Don't know for sure if it worked, I'll give him a basic IQ test next time I see him to find out if he's still a supergenius. With a hat like that, he sure looks like it.

5 comments:

O Docker said...

Those hats are very practical.

They're waterproof, one-size-fits-all, lightweight, and, as you've discovered, an effective shield against UV, infrared, and most electromagnetic radiation. On the right head, they're pretty darned stylish, too.

There's really little that one could want from life beyond an aluminum** hat.


**The British call these aluminium hats, although I don't know why.

bonnie said...

Blogs need "like" buttons. I have absolutely nothing intelligent to say about this but it definitely made me laugh.

Tillerman said...

The metal was named by the English chemist Sir Humphry Davy. He derived the name from the mineral called alumina.

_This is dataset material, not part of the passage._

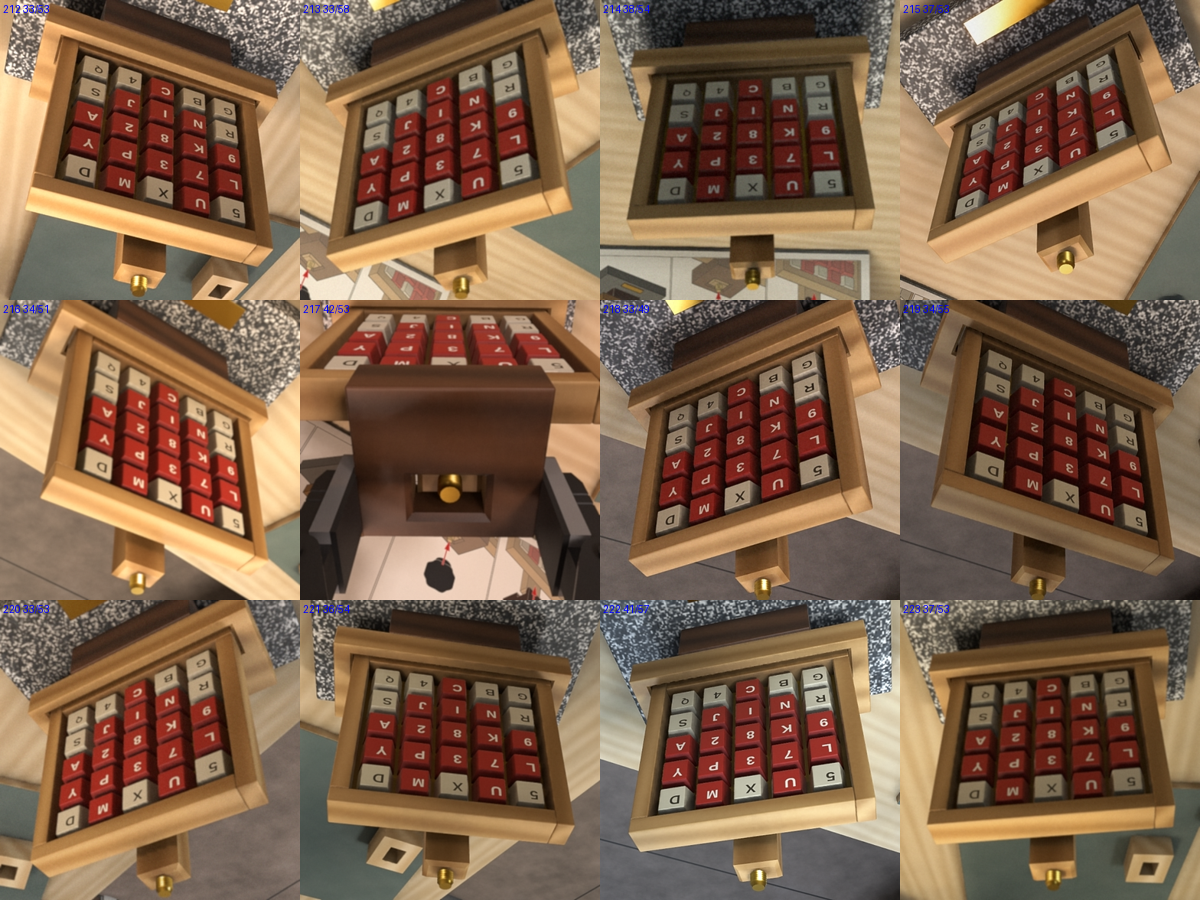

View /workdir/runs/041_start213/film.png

Sir Humphry made a bit of a mess of naming this new element, at first spelling it alumium then changing it to aluminum, and finally settling on aluminium in 1812. His classically educated scientific colleagues preferred aluminium right from the start, because it had more of a classical ring, and chimed harmoniously with many other elements whose names ended in –ium, like potassium, sodium, and magnesium, all of which had been named by Davy.

The spelling in –um continued in occasional use in Britain for a while, though that in –ium soon predominated.

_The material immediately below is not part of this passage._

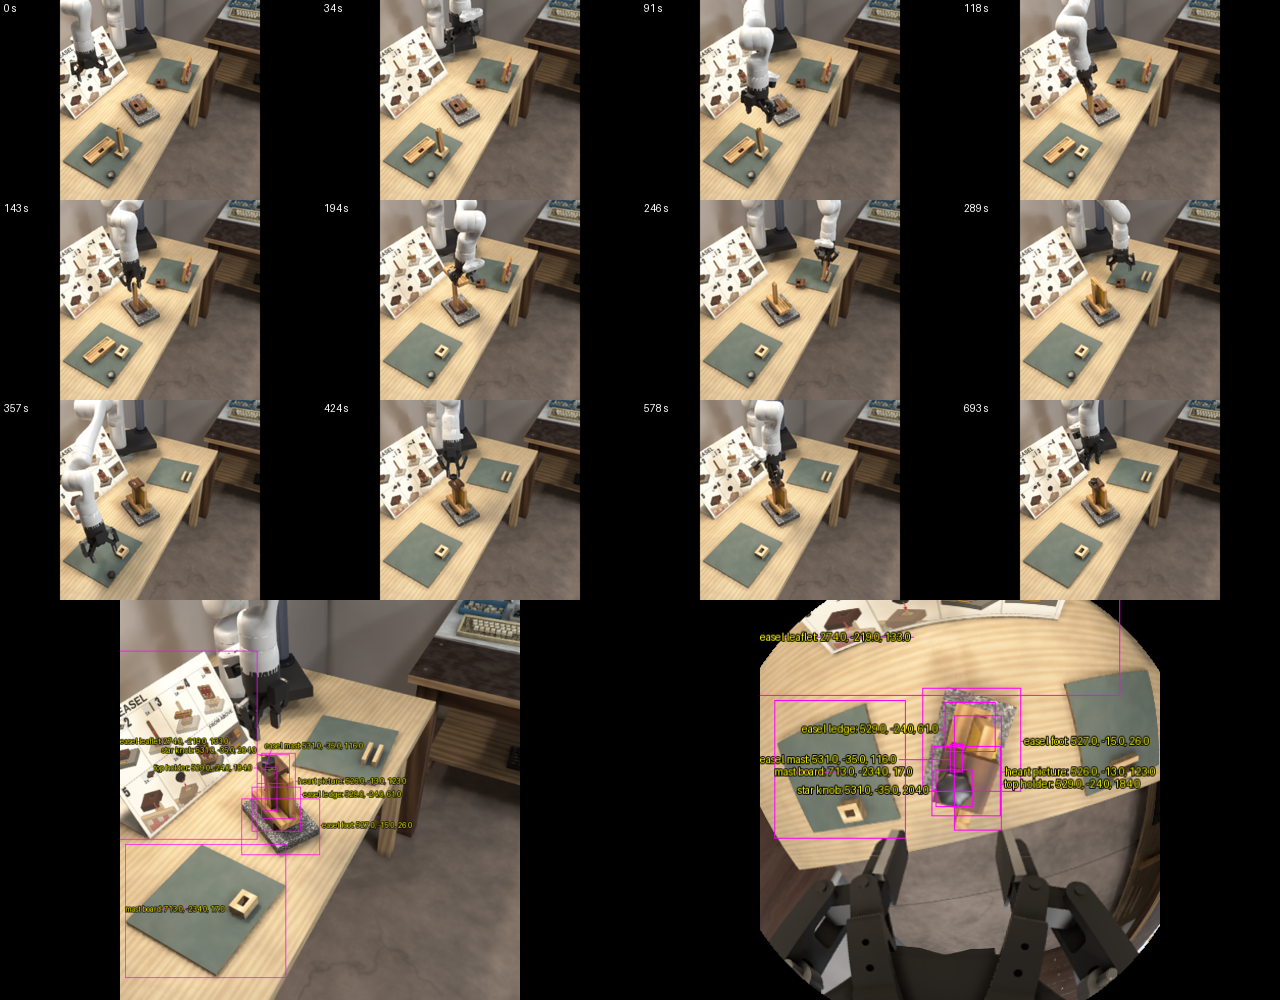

In the USA, the position was more complicated. Noah Webster’s Dictionary of 1828 has only aluminum, though the standard spelling among US chemists throughout most of the nineteenth century was aluminium; it was the preferred version in The Century Dictionary of 1889 and is the only spelling given in the Webster Unabridged Dictionary of 1913.

Searches in an archive of American newspapers show a most interesting shift. Up to the 1890s, both spellings appear in rough parity, though with the –ium version slightly the more common, but after about 1895 that reverses quite substantially, with the decade starting in 1900 having the –um spelling about twice as common as the alternative; in the following decade the –ium spelling crashes to a few hundred compared to half a million examples of –um.

It’s clear that the shift in the USA from –ium to –um took place progressively over a period starting in about 1895, when the metal began to be widely available and the word started to be needed in popular writing. It is easy to imagine journalists turning for confirmation to Webster’s Dictionary, still the most influential work at that time, and adopting its spelling.

The official change in the US to the –um spelling happened quite late: the American Chemical Society only adopted it in 1925, though this was clearly in response to the popular shift that had already taken place. The International Union of Pure and Applied Chemistry (IUPAC) officially standardised on aluminium in 1990, though this has done nothing, of course, to change the way people in the US spell it for day to day purposes.

Paul said...

Actually, the hat is made of mu-metal, and it is specifically designed in a "stealth" shape, so I can't be tracked by the orbiting aliens. Note the extra coverage of the cerebellum and medulla -- these area are particularly vulnerable to the mind-control beams and the victim is generally unaware of the damage (these being the primitive or "reptilian" areas of the brain).

Plus, it looks really cool!

O Docker said...

The alloy mu-metal was first created by the British scientist Henry Cavendish and is named for the sound that English cows make.